Em Mashhad, também teve contato com intelectuais seculares e com o Movimento dos Socialistas Adoradores de Deus, uma organização política que defendia o socialismo islâmico e era influenciada por figuras como Karl Marx, Che Guevara, Tito e Ali Shariati. Khamenei participava de seus seminários e sermões, que, segundo Abbas Milani, influenciaram seu posterior terceiro-mundismo. Em 1957, foi para Najaf, mas retornou pouco depois a Mashhad devido à relutância de seu pai em deixá-lo ficar lá. Em 1958, estabeleceu-se em Cume, onde frequentou as aulas de Seyyed Hossein Borujerdi e Ruhollah Khomeini. Como muitos outros clérigos politicamente ativos na época, Khamenei estava mais envolvido com a política do que com os estudos religiosos.
Início da carreira política (décadas de 1960 a 1981)
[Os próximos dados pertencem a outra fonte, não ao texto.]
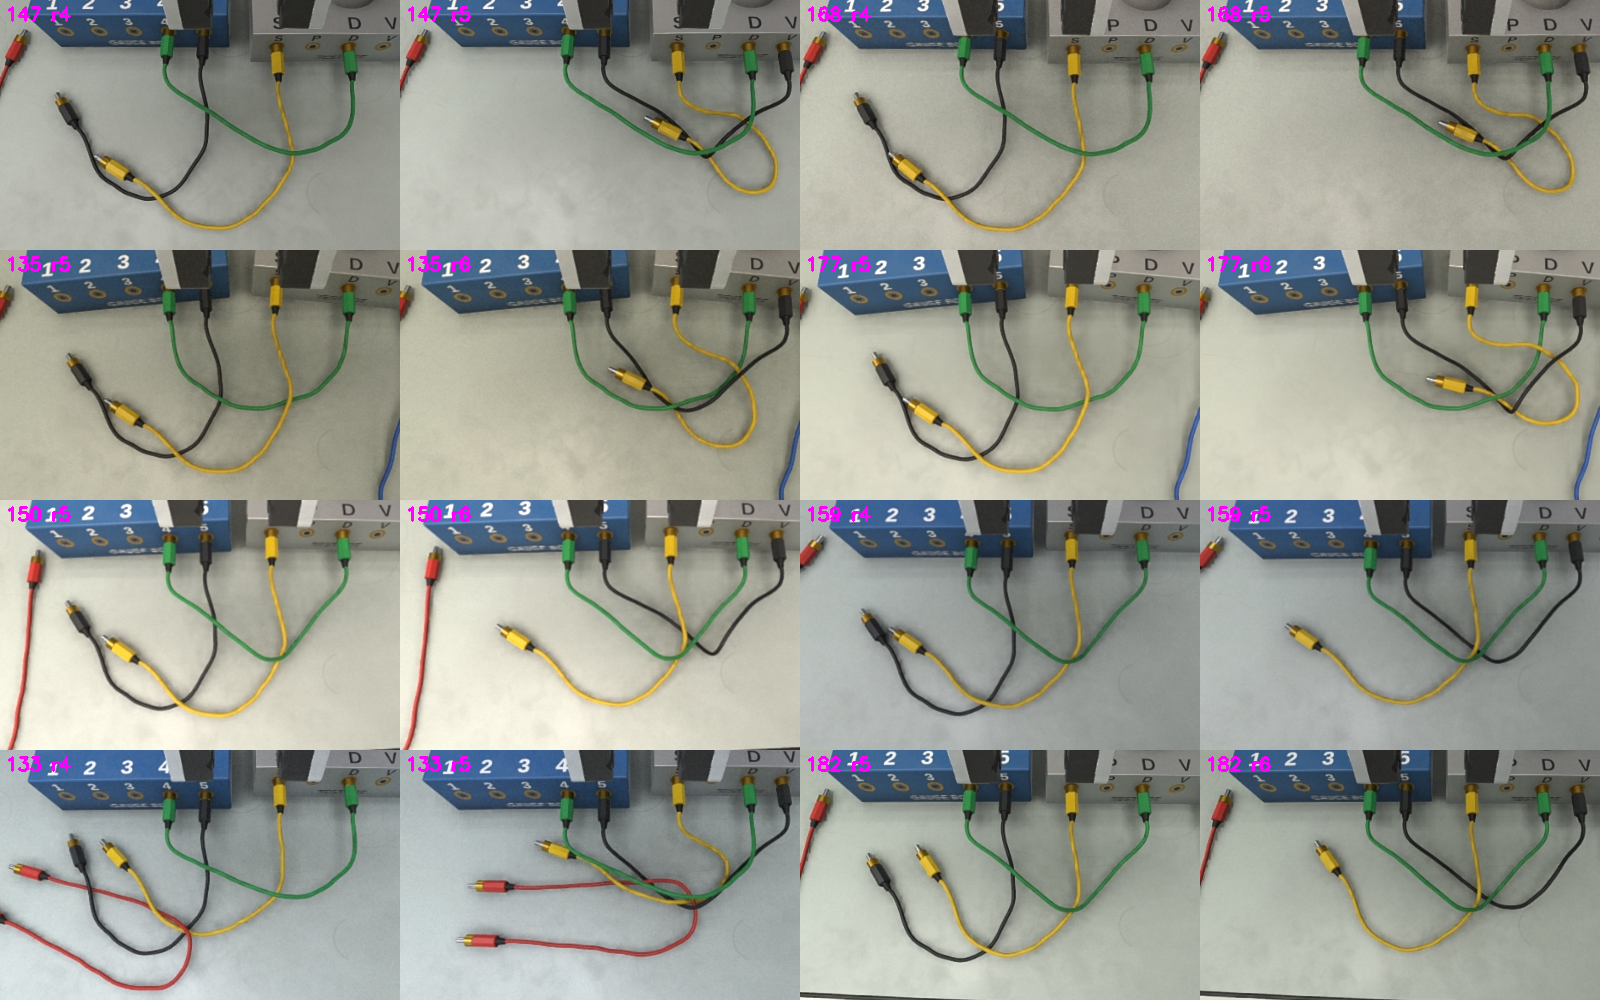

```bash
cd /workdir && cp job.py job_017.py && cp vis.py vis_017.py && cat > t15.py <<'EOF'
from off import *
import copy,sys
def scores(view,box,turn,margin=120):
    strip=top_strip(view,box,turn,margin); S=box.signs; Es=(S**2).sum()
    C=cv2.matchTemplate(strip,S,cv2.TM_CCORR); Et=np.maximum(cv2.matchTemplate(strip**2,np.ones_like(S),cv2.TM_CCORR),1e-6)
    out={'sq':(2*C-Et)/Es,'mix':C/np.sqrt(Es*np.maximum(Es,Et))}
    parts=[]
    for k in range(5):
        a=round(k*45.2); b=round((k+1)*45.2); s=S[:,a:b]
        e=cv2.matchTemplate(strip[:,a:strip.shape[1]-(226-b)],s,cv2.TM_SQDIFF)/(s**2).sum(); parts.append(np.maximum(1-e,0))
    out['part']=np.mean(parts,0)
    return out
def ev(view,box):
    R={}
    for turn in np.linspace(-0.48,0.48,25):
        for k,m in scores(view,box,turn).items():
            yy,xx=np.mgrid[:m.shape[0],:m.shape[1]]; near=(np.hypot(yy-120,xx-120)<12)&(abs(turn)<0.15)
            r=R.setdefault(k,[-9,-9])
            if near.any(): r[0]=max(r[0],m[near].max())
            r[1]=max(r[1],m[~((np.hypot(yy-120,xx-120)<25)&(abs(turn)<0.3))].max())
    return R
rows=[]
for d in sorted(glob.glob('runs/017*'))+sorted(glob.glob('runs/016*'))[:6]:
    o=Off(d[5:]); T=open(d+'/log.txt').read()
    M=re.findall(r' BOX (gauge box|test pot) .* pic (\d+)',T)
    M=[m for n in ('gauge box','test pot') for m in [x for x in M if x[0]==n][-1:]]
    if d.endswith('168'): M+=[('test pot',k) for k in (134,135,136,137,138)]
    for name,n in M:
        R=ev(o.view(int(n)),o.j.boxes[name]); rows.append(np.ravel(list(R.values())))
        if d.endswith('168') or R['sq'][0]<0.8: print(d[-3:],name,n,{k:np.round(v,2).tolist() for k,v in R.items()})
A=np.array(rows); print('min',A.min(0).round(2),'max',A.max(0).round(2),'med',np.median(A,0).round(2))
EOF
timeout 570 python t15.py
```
De acordo com seu site oficial, Khamenei foi preso seis vezes antes de ser exilado por três anos durante o reinado de Mohammad Reza Pahlavi. Ele foi uma figura-chave na Revolução Iraniana no Irã e um confidente próximo de Ruhollah Khomeini. Desde a fundação da República Islâmica, Khamenei ocupou muitos cargos governamentais. Ele serviu como chefe dos servos de Astan Quds Razavi a partir de 14 de abril de 1979.
Muhammad Sahimi afirmou que sua carreira política começou após a Revolução Iraniana, quando o ex-presidente do Irã, Akbar Hashemi Rafsanjani, então confidente de Khomeini, trouxe Khamenei para o círculo íntimo de Khomeini. Mais tarde, Hassan Rohani, então membro do Parlamento, providenciou para que Khamenei obtivesse seu primeiro cargo importante no governo revolucionário provisório como vice-ministro da Defesa.
Em 1980, após a renúncia de Hussein Ali Montazeri ao cargo, Khomeini nomeou Ali Khamenei para o posto de Imã das Orações de Sexta-feira de Teerã. Khamenei foi brevemente vice-ministro da Defesa Nacional do final de julho até 6 de novembro de 1979 e supervisor da Guarda Revolucionária Islâmica. Ele também serviu no campo de batalha como representante da Comissão de Defesa do Parlamento Iraniano.
Tentativa de assassinato de 1981
Khamenei escapou por pouco de um atentado dos Mujahedin-e Khalq, quando uma bomba, escondida em um gravador, explodiu ao seu lado. Em 27 de junho de 1981, enquanto Khamenei retornava da linha de frente, ele foi à Mesquita Aboozar conforme sua programação de sábado. Após a primeira oração, discursou para os fiéis que haviam escrito suas perguntas em papel.